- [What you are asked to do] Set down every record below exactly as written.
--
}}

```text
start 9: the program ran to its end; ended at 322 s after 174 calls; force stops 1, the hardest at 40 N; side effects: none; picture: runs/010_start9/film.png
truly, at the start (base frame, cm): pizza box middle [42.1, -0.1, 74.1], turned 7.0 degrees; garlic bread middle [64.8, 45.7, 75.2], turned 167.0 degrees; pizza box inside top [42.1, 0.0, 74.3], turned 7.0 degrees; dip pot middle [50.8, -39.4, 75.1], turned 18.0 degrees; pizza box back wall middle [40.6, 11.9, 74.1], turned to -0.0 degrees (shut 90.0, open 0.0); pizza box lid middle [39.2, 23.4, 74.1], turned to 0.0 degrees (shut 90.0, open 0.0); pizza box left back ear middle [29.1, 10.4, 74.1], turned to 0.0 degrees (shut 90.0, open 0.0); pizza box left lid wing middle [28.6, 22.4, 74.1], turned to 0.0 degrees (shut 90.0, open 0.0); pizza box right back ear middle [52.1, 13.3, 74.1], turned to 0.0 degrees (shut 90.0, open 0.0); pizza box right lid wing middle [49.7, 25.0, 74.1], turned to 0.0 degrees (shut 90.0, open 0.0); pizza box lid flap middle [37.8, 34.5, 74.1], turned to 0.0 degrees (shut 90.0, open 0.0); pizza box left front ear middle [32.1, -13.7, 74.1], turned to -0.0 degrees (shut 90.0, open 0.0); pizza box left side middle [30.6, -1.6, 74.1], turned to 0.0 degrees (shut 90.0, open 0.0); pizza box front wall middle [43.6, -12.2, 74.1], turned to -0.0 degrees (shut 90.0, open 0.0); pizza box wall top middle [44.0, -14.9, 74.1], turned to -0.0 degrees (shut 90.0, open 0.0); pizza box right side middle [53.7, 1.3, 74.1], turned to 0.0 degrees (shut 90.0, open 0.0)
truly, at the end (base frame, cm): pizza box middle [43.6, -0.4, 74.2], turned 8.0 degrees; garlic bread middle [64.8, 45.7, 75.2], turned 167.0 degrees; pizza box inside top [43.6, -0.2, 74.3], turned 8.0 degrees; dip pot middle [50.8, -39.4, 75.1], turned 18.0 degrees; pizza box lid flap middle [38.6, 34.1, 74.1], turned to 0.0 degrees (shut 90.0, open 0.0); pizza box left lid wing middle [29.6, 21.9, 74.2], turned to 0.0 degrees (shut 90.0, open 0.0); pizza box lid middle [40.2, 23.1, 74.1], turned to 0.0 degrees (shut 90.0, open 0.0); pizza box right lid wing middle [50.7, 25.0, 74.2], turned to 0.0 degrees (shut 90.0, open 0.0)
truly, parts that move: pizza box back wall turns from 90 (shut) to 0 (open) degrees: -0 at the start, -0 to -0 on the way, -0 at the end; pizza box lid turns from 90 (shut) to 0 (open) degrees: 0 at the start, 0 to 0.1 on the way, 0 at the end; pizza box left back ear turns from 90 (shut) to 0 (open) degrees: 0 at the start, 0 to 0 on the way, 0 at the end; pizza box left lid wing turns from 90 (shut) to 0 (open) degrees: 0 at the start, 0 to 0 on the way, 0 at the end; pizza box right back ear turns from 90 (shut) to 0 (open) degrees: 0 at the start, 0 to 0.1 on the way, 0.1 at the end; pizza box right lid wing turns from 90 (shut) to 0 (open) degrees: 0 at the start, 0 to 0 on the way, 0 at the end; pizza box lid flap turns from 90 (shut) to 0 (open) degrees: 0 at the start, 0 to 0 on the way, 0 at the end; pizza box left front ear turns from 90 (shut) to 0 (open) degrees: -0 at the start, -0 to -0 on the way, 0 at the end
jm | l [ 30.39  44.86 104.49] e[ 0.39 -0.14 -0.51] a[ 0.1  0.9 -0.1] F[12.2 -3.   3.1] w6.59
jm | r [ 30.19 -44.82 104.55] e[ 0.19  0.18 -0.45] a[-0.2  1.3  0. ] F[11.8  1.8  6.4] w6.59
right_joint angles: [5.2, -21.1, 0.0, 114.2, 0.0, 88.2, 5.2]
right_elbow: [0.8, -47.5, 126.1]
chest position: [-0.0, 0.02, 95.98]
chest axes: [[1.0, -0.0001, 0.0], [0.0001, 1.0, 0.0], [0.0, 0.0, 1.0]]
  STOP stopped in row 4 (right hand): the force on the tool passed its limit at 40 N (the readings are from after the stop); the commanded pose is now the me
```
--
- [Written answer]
}}

```text
start 9: the program ran to its end; ended at 322 s after 174 calls; force stops 1, the hardest at 40 N; side effects: none; picture: runs/010_start9/film.png
truly, at the start (base frame, cm): pizza box middle [42.1, -0.1, 74.1], turned 7.0 degrees; garlic bread middle [64.8, 45.7, 75.2], turned 167.0 degrees; pizza box inside top [42.1, 0.0, 74.3], turned 7.0 degrees; dip pot middle [50.8, -39.4, 75.1], turned 18.0 degrees; pizza box back wall middle [40.6, 11.9, 74.1], turned to -0.0 degrees (shut 90.0, open 0.0); pizza box lid middle [39.2, 23.4, 74.1], turned to 0.0 degrees (shut 90.0, open 0.0); pizza box left back ear middle [29.1, 10.4, 74.1], turned to 0.0 degrees (shut 90.0, open 0.0); pizza box left lid wing middle [28.6, 22.4, 74.1], turned to 0.0 degrees (shut 90.0, open 0.0); pizza box right back ear middle [52.1, 13.3, 74.1], turned to 0.0 degrees (shut 90.0, open 0.0); pizza box right lid wing middle [49.7, 25.0, 74.1], turned to 0.0 degrees (shut 90.0, open 0.0); pizza box lid flap middle [37.8, 34.5, 74.1], turned to 0.0 degrees (shut 90.0, open 0.0); pizza box left front ear middle [32.1, -13.7, 74.1], turned to -0.0 degrees (shut 90.0, open 0.0); pizza box left side middle [30.6, -1.6, 74.1], turned to 0.0 degrees (shut 90.0, open 0.0); pizza box front wall middle [43.6, -12.2, 74.1], turned to -0.0 degrees (shut 90.0, open 0.0); pizza box wall top middle [44.0, -14.9, 74.1], turned to -0.0 degrees (shut 90.0, open 0.0); pizza box right side middle [53.7, 1.3, 74.1], turned to 0.0 degrees (shut 90.0, open 0.0)
truly, at the end (base frame, cm): pizza box middle [43.6, -0.4, 74.2], turned 8.0 degrees; garlic bread middle [64.8, 45.7, 75.2], turned 167.0 degrees; pizza box inside top [43.6, -0.2, 74.3], turned 8.0 degrees; dip pot middle [50.8, -39.4, 75.1], turned 18.0 degrees; pizza box lid flap middle [38.6, 34.1, 74.1], turned to 0.0 degrees (shut 90.0, open 0.0); pizza box left lid wing middle [29.6, 21.9, 74.2], turned to 0.0 degrees (shut 90.0, open 0.0); pizza box lid middle [40.2, 23.1, 74.1], turned to 0.0 degrees (shut 90.0, open 0.0); pizza box right lid wing middle [50.7, 25.0, 74.2], turned to 0.0 degrees (shut 90.0, open 0.0)
truly, parts that move: pizza box back wall turns from 90 (shut) to 0 (open) degrees: -0 at the start, -0 to -0 on the way, -0 at the end; pizza box lid turns from 90 (shut) to 0 (open) degrees: 0 at the start, 0 to 0.1 on the way, 0 at the end; pizza box left back ear turns from 90 (shut) to 0 (open) degrees: 0 at the start, 0 to 0 on the way, 0 at the end; pizza box left lid wing turns from 90 (shut) to 0 (open) degrees: 0 at the start, 0 to 0 on the way, 0 at the end; pizza box right back ear turns from 90 (shut) to 0 (open) degrees: 0 at the start, 0 to 0.1 on the way, 0.1 at the end; pizza box right lid wing turns from 90 (shut) to 0 (open) degrees: 0 at the start, 0 to 0 on the way, 0 at the end; pizza box lid flap turns from 90 (shut) to 0 (open) degrees: 0 at the start, 0 to 0 on the way, 0 at the end; pizza box left front ear turns from 90 (shut) to 0 (open) degrees: -0 at the start, -0 to -0 on the way, 0 at the end
jm | l [ 30.39  44.86 104.49] e[ 0.39 -0.14 -0.51] a[ 0.1  0.9 -0.1] F[12.2 -3.   3.1] w6.59
jm | r [ 30.19 -44.82 104.55] e[ 0.19  0.18 -0.45] a[-0.2  1.3  0. ] F[11.8  1.8  6.4] w6.59
right_joint angles: [5.2, -21.1, 0.0, 114.2, 0.0, 88.2, 5.2]
right_elbow: [0.8, -47.5, 126.1]
chest position: [-0.0, 0.02, 95.98]
chest axes: [[1.0, -0.0001, 0.0], [0.0001, 1.0, 0.0], [0.0, 0.0, 1.0]]
  STOP stopped in row 4 (right hand): the force on the tool passed its limit at 40 N (the readings are from after the stop); the commanded pose is now the me
```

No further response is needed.